In the world we live in trends are an everyday thing, from YouTube Videos to TikTok challenges, from the clothes people wear to the music they listen to. We see trends in every part of our everyday lives. Sometimes in government, just like in our private lives, when something is a good idea (sometimes even a not so good idea) it catches on.

In 2018, in Europe, the General Data Protection Regulation (GDPR) came into force. The regulation established a set of rights for citizens with respect to the processing of their personal data and defined requirements for those processing personal data. Since then the trend for creating data protection laws has caught on. Countries throughout the world have established laws protecting personal data. According to the United Nations Conference on Trade and Development (UNCTAD), 137 out of 194 countries have implemented data privacy legislation. In total, 71% of countries have privacy regulations, 9% of countries have draft legislation, and 15% of countries have no legislation.

From trendsetter to laggard: the U.S. and data protection

Usually a trendsetter, here the U.S. has lagged behind and has yet to adopt a comprehensive federal law protecting personal data. Although as I pointed out in my article “The American Privacy Rights Act – a New Chapter in the U.S. Data Privacy Story” last month, the U.S. may be getting closer to adopting a federal law. However, since the federal government has been moving so slowly, individual states have decided not to wait and have jumped on the data privacy law band wagon on their own.

In 2020, California was the first state in the Union to enact a comprehensive data privacy law and since then many states have followed suit. On May 9, 2024, Maryland Governor Wes Moore signed the Maryland Online Data Privacy Act of 2024 (MODPA), making it the latest state to do so.

Maryland: currently the newest state to adopt a data privacy law

Maryland’s new law, like most states’, is applicable to those conducting business in the state or who have products or services targeted to residents. However, the additional parameters are stricter in Maryland than most other states,

“During the preceding calendar year [the company ] did any of the following:

  • Controlled or processed the personal data of at least 35,000 consumers, excluding personal data controlled or processed solely for the purpose of completing a payment transaction; or
  • Controlled or processed the personal data of at least 10,000 consumers and derived more than 20% of its gross revenue from the sale of personal data.”

Just like in other states the law provides rights to their citizens. In most state regulations, as in Maryland, those rights include:

  • the right of access
  • the right of rectification
  • the right of erasure
  • the right to data portability

Along with these rights there is also the requirements in Maryland that the data subjects may obtain information regarding third parties who receive their data and for data subjects to have the ability to opt-out of targeted advertising, the sale of personal data, and profiling in furtherance of solely automated decisions that produce legal or similarly significant effects.

Challenging conditions for companies

By January 2026, there will be 18 states which have enacted privacy laws, these laws provide citizens with additional rights and protections with regard to their personal data. Although, as stated above, these laws contain some similar rights and requirements, each state law is slightly different from the others which makes it extremely difficult for companies to comply with exactness to all of them.
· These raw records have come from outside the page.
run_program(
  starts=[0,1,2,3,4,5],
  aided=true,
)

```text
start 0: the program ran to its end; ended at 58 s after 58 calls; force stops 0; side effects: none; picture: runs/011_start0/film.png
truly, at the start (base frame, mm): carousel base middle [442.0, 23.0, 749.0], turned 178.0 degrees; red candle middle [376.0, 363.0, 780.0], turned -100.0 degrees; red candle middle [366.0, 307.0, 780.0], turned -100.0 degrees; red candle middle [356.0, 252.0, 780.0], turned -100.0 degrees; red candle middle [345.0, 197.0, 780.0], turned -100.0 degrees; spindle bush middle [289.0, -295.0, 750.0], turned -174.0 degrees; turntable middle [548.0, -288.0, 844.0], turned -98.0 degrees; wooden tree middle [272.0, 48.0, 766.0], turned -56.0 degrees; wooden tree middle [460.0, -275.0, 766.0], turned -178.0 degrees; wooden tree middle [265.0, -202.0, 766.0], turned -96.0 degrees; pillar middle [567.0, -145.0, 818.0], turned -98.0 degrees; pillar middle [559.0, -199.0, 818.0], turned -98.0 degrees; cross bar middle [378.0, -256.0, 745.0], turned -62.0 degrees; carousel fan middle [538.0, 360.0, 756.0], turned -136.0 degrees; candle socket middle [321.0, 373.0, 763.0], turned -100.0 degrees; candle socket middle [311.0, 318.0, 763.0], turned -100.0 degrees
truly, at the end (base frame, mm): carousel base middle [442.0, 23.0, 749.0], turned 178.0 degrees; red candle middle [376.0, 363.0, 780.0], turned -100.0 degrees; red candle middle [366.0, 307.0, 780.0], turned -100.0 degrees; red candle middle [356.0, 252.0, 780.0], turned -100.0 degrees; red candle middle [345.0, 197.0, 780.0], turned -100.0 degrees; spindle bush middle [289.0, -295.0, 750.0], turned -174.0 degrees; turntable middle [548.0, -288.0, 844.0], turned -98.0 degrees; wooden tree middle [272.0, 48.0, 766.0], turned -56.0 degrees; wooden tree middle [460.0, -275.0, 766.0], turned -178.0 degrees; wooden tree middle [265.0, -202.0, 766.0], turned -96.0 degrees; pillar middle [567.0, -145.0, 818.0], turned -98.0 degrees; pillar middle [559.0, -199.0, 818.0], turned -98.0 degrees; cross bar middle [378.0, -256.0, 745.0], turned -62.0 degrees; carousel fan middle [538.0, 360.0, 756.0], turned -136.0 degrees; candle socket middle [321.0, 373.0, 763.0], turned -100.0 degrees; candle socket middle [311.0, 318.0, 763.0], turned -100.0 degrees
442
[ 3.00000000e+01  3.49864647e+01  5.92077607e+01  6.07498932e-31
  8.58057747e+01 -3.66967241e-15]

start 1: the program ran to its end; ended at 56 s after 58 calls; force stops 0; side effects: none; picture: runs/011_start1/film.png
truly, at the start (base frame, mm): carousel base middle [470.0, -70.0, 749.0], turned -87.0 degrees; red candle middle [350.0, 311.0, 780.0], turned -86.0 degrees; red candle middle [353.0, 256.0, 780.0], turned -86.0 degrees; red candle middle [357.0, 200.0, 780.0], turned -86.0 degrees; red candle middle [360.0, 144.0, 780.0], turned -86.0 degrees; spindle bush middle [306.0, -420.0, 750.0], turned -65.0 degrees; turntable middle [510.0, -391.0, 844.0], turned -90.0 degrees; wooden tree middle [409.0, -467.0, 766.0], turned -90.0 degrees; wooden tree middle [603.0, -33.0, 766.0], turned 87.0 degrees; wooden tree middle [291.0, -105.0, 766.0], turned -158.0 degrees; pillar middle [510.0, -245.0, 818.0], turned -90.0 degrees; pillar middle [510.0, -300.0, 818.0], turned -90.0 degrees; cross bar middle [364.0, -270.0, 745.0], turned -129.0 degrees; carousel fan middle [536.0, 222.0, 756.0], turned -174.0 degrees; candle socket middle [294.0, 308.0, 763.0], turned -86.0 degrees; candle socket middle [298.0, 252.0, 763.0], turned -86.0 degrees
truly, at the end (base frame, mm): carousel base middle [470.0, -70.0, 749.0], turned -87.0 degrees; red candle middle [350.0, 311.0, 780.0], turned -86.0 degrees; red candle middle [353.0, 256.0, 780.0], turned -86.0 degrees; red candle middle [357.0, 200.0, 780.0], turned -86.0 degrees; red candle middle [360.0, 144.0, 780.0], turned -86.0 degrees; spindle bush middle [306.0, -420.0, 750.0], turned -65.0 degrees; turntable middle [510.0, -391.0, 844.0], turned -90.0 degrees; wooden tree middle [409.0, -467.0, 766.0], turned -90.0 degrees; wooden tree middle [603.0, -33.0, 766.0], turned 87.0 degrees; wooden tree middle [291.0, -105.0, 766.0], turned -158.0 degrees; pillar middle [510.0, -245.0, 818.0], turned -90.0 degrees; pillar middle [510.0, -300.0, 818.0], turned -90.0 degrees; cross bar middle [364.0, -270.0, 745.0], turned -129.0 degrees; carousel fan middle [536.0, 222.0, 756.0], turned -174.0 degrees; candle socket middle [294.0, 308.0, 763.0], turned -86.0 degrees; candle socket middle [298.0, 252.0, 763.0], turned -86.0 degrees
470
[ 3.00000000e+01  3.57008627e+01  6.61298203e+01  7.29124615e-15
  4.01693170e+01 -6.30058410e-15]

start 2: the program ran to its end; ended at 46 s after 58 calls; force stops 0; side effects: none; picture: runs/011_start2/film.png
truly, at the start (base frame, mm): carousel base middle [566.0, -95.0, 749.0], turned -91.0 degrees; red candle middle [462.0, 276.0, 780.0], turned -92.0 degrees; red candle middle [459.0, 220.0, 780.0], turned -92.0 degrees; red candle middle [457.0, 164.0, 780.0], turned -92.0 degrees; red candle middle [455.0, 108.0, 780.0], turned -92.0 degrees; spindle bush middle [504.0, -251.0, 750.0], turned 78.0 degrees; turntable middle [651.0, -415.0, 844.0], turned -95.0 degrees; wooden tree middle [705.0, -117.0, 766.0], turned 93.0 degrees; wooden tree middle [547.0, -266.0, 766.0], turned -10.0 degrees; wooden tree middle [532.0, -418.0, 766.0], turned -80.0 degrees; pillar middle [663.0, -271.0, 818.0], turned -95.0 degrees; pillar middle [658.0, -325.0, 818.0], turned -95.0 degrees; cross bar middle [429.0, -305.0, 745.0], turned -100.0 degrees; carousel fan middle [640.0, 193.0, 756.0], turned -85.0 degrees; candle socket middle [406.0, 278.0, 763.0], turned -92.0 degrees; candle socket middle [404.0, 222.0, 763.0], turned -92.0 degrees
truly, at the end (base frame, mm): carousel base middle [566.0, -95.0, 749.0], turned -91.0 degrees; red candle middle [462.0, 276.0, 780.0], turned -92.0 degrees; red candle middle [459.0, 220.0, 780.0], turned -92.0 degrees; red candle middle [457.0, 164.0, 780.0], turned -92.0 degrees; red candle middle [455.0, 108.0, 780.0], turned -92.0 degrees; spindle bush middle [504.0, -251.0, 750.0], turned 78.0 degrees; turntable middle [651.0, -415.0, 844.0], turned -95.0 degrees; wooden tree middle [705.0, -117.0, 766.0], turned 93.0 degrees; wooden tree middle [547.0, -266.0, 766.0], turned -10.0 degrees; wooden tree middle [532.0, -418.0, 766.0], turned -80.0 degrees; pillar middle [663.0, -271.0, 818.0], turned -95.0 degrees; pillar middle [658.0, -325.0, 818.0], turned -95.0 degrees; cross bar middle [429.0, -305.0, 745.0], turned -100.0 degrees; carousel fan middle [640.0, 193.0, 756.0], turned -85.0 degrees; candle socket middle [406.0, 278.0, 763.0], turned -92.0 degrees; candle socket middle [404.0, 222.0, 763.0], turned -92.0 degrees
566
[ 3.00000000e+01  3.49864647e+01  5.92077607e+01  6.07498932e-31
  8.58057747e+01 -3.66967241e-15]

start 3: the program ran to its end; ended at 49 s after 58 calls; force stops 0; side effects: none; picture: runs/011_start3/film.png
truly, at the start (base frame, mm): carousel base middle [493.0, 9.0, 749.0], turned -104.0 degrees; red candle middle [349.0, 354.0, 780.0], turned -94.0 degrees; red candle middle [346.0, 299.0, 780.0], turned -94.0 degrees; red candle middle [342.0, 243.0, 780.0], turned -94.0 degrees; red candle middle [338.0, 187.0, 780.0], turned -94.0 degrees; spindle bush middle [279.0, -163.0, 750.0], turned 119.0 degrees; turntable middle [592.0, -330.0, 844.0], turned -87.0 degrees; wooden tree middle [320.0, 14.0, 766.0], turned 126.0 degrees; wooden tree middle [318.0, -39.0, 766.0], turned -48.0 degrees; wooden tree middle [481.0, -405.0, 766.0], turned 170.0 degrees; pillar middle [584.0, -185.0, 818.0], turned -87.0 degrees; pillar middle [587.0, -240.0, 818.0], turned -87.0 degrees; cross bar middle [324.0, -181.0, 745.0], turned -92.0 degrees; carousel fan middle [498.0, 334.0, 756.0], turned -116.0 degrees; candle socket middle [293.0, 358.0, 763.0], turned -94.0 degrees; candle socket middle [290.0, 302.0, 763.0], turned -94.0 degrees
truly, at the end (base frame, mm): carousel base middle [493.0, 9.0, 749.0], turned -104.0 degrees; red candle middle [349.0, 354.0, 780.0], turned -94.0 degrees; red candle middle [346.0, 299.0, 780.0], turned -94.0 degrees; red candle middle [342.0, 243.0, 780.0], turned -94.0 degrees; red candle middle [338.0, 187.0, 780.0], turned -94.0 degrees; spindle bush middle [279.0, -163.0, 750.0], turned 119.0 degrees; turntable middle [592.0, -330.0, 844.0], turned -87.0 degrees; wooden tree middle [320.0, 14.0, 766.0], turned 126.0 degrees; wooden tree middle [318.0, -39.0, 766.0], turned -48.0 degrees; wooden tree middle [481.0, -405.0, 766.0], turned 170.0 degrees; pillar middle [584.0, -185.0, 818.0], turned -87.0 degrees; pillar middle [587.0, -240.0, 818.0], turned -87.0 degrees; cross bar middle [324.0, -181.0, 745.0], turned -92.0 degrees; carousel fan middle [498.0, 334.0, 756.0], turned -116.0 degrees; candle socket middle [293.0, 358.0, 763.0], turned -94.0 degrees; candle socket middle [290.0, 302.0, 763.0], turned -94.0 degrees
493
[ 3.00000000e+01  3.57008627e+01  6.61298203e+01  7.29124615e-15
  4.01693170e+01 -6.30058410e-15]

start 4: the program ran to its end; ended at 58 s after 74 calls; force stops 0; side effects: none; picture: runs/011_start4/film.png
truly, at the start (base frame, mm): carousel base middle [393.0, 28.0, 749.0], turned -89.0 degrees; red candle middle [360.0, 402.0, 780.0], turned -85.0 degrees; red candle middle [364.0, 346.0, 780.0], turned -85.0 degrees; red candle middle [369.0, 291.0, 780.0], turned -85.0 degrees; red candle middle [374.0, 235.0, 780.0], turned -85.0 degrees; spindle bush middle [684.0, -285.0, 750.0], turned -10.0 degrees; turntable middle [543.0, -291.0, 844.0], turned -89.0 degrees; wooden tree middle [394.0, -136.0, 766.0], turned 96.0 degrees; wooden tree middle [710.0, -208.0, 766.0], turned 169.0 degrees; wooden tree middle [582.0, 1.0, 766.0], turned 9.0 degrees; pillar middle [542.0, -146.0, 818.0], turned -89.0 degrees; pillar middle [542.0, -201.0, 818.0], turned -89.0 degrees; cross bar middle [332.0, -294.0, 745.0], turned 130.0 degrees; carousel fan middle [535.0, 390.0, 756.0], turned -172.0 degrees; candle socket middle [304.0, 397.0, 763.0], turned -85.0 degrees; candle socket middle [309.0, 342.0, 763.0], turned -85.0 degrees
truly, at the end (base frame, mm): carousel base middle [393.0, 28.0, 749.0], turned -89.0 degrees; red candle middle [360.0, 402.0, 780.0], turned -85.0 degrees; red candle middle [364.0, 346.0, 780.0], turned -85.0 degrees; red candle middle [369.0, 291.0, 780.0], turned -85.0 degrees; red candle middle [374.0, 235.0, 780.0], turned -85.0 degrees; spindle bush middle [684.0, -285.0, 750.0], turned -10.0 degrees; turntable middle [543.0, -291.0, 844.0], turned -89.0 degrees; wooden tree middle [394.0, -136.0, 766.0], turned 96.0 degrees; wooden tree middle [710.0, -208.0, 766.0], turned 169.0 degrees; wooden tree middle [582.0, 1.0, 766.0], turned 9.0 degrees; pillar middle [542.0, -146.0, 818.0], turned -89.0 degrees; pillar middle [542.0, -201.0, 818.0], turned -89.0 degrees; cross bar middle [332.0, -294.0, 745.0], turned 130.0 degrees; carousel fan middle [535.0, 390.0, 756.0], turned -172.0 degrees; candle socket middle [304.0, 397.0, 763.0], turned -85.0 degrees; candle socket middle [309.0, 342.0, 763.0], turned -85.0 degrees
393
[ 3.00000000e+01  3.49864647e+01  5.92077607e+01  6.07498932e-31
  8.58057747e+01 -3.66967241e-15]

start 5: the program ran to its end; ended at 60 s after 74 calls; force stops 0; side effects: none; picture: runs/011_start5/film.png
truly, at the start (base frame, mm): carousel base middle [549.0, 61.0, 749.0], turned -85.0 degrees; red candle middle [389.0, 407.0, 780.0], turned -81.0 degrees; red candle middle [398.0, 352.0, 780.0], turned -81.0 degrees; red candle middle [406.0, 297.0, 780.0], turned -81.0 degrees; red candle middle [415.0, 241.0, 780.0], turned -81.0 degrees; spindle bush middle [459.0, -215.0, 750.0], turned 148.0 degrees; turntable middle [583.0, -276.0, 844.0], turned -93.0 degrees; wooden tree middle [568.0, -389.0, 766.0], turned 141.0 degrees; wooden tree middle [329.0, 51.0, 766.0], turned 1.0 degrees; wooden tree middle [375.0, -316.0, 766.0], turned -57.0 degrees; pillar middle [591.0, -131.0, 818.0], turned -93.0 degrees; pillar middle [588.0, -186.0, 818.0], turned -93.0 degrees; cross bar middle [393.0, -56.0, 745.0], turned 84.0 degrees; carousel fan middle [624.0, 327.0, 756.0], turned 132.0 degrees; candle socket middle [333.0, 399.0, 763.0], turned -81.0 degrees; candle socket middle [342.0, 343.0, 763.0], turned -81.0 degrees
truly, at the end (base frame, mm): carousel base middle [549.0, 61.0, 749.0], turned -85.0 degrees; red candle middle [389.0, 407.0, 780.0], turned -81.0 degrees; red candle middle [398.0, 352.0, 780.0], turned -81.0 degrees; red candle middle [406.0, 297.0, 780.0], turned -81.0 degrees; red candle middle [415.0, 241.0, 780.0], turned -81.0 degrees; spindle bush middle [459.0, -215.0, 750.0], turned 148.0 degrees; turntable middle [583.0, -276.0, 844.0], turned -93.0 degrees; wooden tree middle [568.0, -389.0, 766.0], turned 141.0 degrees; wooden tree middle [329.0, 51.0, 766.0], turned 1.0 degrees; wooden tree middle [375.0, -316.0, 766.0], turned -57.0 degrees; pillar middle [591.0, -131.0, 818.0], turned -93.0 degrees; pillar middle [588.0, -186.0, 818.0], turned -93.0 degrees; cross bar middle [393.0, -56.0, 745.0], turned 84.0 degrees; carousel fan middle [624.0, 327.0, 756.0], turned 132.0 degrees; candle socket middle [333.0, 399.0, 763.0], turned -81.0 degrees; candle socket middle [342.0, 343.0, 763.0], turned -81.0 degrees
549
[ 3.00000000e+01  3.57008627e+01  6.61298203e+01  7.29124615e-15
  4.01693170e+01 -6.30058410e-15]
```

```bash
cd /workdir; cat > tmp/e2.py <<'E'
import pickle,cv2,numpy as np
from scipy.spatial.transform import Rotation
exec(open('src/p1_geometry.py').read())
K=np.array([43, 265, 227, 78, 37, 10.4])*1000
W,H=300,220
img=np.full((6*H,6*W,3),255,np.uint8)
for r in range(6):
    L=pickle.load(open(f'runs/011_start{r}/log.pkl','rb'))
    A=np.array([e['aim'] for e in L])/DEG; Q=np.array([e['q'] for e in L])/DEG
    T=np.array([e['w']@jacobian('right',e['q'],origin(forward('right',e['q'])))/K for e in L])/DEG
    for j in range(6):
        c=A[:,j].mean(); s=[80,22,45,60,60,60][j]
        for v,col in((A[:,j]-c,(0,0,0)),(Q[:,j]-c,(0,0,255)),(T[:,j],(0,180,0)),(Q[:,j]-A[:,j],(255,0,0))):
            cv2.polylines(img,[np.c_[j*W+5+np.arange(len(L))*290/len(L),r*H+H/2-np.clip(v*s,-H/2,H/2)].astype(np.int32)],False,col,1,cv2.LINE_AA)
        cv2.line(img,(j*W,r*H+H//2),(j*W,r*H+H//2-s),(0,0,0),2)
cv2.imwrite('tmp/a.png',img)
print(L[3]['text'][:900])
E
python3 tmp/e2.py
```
As someone in the data privacy field, it is always exciting to see even one more person receive more protections with regard to their personal data. However, I do hope that the U.S. federal government will be able to get a federal law passed in order to bring consistency in the area of data protection, affording all U.S. citizens the same rights. This step will not only be good for consumers whose data is being processed but will help companies processing personal data be more compliant due to consistency and confidence in the legal landscape.